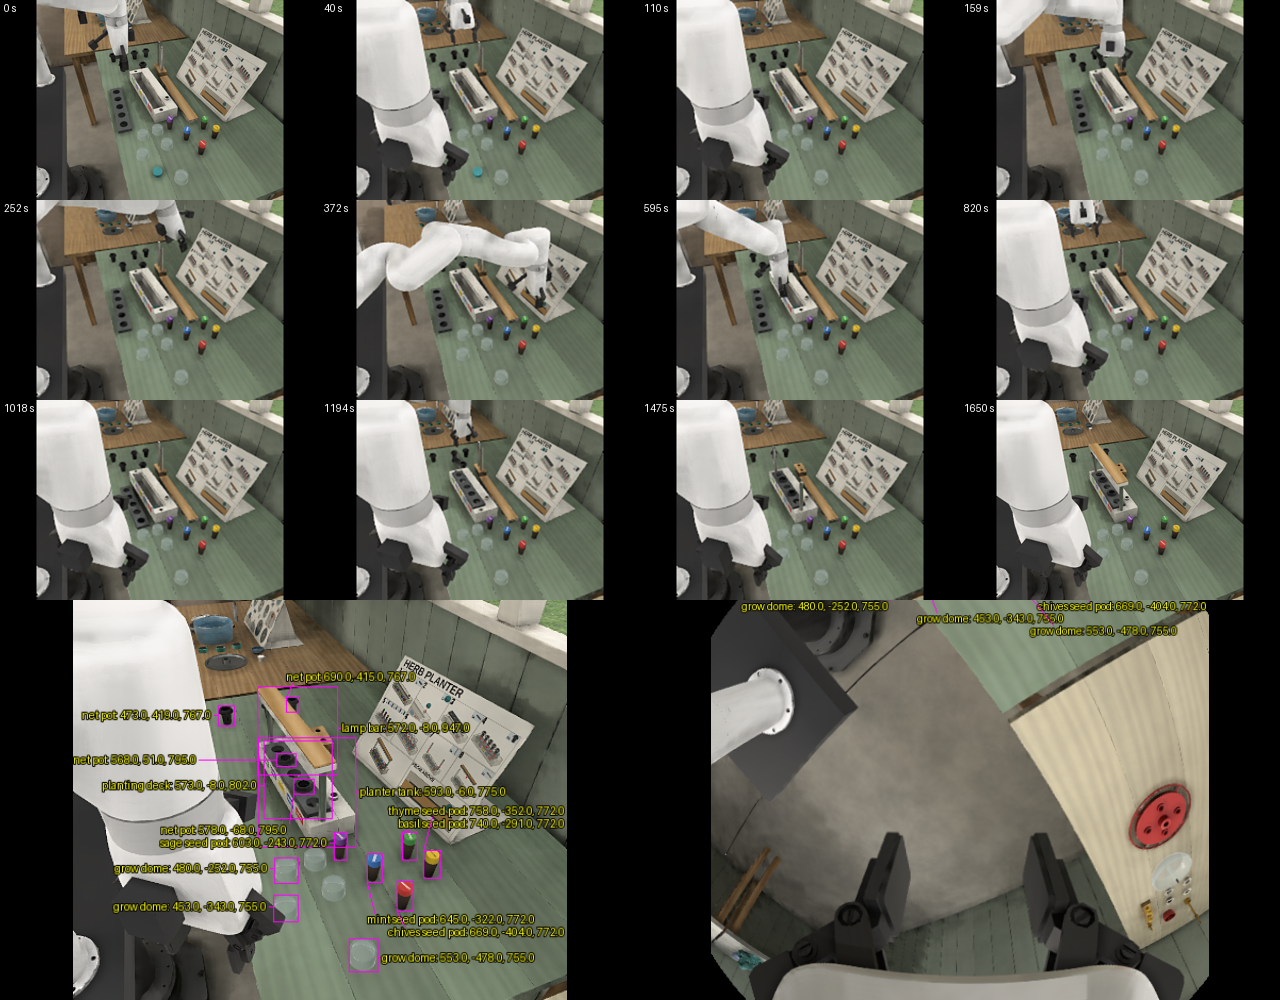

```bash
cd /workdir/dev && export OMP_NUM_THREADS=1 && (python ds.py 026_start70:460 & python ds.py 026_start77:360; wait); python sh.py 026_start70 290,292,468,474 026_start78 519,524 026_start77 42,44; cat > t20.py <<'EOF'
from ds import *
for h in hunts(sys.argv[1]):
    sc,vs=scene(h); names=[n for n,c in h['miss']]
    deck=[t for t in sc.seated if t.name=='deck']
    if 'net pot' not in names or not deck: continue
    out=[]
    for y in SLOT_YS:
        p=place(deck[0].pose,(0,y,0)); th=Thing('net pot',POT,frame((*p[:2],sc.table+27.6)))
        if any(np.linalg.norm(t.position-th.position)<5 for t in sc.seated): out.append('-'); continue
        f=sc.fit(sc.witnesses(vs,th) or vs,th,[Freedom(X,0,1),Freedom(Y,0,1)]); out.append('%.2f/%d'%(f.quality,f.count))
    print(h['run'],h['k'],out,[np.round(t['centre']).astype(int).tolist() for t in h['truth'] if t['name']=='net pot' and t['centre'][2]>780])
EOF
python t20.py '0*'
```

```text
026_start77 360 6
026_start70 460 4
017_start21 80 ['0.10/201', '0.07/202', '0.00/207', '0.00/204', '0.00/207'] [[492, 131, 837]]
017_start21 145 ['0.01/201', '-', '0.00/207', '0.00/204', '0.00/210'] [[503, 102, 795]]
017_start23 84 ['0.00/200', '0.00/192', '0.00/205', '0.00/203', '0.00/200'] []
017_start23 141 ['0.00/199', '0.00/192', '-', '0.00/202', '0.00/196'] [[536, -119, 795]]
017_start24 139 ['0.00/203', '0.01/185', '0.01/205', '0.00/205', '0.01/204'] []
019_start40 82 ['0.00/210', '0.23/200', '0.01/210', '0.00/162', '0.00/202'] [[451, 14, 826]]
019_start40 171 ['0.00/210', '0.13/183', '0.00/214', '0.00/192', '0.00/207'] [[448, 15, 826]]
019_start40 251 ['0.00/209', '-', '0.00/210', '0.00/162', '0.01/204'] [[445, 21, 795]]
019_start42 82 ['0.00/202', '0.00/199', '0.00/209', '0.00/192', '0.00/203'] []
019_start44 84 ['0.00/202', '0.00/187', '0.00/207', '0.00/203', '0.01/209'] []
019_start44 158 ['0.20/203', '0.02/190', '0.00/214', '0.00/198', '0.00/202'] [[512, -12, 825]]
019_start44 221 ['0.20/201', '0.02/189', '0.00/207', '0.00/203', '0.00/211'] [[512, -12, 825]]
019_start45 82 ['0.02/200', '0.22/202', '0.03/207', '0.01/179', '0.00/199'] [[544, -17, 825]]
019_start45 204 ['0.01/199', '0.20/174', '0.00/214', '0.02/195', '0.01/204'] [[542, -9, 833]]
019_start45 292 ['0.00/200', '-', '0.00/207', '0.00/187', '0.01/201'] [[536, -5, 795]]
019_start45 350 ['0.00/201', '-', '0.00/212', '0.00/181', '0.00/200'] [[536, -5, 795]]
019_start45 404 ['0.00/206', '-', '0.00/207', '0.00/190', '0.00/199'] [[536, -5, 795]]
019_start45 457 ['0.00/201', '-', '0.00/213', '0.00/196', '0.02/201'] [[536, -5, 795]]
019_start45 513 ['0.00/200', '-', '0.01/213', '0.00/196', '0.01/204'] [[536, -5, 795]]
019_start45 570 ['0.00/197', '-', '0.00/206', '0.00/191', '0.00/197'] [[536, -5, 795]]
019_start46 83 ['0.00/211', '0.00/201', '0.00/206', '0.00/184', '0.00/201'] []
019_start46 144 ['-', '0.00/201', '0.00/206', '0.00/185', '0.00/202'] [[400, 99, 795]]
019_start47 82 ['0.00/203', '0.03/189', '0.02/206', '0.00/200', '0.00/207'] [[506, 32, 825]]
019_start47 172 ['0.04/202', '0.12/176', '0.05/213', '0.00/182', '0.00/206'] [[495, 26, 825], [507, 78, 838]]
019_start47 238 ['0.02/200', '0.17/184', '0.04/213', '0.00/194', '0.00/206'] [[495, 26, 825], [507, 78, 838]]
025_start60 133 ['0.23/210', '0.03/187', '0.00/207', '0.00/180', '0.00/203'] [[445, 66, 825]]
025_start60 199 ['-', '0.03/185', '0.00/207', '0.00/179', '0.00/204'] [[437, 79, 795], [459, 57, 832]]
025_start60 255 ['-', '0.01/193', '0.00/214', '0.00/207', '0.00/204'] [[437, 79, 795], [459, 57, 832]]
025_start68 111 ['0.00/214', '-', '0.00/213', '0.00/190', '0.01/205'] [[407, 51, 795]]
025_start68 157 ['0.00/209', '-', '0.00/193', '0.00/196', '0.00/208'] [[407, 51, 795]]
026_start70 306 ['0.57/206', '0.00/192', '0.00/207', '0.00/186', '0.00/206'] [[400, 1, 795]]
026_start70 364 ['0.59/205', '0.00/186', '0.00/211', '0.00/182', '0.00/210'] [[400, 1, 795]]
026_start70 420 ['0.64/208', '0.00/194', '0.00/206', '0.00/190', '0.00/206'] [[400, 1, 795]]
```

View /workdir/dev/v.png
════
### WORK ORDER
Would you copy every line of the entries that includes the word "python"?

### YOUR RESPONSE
cd /workdir/dev && export OMP_NUM_THREADS=1 && (python ds.py 026_start70:460 & python ds.py 026_start77:360; wait); python sh.py 026_start70 290,292,468,474 026_start78 519,524 026_start77 42,44; cat > t20.py <<'EOF'
python t20.py '0*'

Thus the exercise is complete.